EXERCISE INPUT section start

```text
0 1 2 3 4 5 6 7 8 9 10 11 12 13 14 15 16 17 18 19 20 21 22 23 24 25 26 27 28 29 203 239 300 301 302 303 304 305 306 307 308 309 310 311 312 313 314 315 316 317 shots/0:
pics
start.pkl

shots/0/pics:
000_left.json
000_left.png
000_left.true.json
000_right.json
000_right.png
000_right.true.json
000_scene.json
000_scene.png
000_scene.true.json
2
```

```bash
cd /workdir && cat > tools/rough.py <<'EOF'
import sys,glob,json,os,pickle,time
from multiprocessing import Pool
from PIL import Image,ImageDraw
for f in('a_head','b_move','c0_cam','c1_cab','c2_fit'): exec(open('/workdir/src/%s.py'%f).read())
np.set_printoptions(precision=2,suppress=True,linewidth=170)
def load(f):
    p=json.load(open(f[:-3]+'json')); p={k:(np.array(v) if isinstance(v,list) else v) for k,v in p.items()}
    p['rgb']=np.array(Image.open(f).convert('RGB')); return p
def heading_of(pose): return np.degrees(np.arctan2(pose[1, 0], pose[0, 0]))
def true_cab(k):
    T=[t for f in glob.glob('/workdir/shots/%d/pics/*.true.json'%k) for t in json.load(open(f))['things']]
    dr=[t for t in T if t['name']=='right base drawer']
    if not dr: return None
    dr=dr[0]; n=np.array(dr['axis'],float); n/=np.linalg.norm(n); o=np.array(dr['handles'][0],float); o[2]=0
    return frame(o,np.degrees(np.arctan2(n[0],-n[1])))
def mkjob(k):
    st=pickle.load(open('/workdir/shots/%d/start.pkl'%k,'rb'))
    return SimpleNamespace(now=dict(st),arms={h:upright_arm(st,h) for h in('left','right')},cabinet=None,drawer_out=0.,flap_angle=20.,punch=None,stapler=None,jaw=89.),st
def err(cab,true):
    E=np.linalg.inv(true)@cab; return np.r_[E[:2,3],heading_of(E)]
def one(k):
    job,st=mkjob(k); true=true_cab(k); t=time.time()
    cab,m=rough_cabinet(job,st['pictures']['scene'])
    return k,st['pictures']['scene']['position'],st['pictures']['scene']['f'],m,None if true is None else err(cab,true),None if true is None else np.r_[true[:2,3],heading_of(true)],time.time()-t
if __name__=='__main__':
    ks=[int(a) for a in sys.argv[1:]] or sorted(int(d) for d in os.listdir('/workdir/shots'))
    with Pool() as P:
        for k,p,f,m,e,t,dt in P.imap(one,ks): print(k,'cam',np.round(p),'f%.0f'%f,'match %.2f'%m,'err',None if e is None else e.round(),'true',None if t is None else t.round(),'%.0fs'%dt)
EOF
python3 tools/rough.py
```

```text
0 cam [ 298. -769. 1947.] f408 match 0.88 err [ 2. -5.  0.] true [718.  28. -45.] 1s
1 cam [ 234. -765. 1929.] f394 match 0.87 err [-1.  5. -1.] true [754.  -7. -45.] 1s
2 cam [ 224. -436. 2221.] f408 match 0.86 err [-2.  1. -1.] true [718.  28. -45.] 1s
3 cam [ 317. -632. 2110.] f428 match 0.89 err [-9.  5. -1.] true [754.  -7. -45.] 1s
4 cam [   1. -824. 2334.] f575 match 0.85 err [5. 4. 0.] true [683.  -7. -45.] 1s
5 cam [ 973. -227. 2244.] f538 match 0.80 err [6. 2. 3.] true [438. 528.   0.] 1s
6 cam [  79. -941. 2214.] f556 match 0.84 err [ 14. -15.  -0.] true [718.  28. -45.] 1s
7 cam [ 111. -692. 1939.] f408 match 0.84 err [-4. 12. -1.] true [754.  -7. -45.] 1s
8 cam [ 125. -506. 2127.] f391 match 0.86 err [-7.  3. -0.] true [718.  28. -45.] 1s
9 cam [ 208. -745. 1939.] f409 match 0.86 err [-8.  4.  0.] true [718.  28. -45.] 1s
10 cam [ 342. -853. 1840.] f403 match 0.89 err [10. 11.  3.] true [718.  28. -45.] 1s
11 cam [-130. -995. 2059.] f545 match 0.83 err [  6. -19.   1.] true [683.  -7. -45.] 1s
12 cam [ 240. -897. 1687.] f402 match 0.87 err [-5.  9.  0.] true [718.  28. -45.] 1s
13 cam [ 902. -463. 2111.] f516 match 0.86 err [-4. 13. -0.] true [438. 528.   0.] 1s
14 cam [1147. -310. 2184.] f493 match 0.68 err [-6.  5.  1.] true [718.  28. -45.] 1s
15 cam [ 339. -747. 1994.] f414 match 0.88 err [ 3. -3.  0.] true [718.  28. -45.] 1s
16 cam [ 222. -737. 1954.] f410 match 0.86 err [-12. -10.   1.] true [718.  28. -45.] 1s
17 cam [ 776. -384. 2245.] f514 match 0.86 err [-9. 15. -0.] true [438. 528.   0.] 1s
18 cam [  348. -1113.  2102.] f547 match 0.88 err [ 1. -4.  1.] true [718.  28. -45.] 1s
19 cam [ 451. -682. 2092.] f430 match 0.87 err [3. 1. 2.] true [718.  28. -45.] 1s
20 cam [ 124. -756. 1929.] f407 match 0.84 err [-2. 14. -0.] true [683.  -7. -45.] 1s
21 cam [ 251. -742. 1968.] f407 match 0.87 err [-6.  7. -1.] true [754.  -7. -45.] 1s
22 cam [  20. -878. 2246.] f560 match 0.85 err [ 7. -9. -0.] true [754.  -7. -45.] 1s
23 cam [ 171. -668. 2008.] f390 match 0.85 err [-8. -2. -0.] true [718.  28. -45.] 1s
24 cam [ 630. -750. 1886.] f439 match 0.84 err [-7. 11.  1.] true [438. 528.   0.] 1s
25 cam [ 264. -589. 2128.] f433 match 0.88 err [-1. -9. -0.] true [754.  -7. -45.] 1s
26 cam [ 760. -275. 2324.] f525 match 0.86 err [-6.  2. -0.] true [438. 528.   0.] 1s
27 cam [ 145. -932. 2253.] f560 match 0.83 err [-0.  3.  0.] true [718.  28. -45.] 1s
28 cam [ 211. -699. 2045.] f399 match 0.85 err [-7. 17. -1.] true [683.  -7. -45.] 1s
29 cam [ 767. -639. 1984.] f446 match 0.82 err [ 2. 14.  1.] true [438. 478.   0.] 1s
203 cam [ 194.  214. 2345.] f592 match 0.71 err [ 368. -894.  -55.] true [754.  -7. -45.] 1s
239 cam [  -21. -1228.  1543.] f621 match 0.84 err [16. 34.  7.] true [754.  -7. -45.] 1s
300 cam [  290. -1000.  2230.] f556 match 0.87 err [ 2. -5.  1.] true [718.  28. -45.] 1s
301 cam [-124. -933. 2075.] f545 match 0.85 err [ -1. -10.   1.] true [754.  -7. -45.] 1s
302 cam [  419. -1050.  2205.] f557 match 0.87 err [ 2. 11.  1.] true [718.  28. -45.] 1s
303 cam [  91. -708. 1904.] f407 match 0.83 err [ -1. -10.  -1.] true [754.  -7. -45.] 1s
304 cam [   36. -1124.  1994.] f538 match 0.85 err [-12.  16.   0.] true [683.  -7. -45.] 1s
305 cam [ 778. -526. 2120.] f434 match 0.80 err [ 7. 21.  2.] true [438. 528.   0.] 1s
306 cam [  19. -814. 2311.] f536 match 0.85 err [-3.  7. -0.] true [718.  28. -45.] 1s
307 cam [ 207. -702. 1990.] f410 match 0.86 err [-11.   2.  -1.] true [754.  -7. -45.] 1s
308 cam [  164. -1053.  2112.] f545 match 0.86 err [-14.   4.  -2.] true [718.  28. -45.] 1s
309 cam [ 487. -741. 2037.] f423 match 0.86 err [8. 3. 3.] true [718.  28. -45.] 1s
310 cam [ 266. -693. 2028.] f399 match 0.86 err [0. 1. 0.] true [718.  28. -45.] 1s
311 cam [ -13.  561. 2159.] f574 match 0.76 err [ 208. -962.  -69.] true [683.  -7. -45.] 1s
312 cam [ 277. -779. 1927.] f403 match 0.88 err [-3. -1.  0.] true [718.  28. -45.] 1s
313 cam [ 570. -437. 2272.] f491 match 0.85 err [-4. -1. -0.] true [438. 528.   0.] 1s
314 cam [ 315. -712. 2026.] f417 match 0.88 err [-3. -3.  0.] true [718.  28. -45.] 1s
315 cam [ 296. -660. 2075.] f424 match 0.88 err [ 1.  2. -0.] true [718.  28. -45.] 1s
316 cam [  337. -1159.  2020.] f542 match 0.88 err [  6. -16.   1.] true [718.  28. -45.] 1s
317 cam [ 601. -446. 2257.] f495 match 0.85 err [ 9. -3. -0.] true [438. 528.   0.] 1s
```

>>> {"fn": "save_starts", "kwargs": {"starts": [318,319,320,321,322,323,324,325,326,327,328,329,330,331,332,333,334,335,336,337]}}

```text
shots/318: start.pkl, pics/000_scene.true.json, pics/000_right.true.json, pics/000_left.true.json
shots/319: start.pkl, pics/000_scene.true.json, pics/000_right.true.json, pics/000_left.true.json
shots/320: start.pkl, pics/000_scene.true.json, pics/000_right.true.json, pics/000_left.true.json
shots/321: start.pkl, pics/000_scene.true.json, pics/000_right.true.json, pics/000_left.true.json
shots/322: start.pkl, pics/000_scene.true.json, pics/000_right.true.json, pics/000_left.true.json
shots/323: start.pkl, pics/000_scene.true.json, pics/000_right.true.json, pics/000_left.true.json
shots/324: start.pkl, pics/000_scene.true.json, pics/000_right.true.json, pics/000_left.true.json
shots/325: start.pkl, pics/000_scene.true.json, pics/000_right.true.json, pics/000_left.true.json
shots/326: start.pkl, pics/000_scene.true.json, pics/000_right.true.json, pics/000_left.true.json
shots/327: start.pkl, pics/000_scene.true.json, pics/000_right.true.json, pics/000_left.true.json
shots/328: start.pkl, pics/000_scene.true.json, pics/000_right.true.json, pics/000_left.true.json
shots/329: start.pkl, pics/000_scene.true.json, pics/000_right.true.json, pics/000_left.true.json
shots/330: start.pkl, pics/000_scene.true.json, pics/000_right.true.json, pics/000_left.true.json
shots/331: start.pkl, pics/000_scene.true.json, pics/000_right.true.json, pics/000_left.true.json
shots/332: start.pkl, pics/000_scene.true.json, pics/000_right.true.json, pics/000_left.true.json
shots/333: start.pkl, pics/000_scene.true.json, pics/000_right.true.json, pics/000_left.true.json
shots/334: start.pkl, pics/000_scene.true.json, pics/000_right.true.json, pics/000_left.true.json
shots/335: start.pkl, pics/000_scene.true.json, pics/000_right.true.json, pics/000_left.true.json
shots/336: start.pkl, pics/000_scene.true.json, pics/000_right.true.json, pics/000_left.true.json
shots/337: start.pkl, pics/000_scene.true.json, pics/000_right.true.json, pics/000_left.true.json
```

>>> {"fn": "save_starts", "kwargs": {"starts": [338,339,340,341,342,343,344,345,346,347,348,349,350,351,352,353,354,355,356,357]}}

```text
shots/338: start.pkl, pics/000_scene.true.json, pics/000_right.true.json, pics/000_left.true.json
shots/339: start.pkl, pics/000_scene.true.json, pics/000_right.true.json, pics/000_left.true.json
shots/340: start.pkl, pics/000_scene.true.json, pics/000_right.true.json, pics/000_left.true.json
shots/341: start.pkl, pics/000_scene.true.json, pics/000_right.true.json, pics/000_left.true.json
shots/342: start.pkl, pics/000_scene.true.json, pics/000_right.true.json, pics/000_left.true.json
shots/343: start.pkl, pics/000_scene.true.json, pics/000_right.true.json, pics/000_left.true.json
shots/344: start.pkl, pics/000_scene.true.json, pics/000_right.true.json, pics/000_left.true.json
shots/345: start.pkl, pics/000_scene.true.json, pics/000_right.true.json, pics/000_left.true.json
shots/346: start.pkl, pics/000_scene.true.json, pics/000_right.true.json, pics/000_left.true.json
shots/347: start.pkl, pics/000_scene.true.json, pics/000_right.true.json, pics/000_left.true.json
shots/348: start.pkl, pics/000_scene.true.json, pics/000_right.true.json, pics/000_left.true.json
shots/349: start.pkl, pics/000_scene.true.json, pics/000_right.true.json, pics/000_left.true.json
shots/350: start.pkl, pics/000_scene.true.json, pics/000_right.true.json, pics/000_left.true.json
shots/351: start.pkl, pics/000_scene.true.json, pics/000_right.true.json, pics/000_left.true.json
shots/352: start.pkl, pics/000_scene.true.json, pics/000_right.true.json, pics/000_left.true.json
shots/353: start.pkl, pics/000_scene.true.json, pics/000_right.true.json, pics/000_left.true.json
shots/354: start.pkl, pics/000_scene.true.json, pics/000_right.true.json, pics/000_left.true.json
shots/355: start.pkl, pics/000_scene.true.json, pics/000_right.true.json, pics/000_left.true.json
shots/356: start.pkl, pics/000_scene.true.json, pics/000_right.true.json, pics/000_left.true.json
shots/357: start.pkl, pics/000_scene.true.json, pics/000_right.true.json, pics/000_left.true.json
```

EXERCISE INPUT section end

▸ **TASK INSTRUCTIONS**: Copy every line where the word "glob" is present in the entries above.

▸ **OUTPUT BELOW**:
import sys,glob,json,os,pickle,time
    T=[t for f in glob.glob('/workdir/shots/%d/pics/*.true.json'%k) for t in json.load(open(f))['things']]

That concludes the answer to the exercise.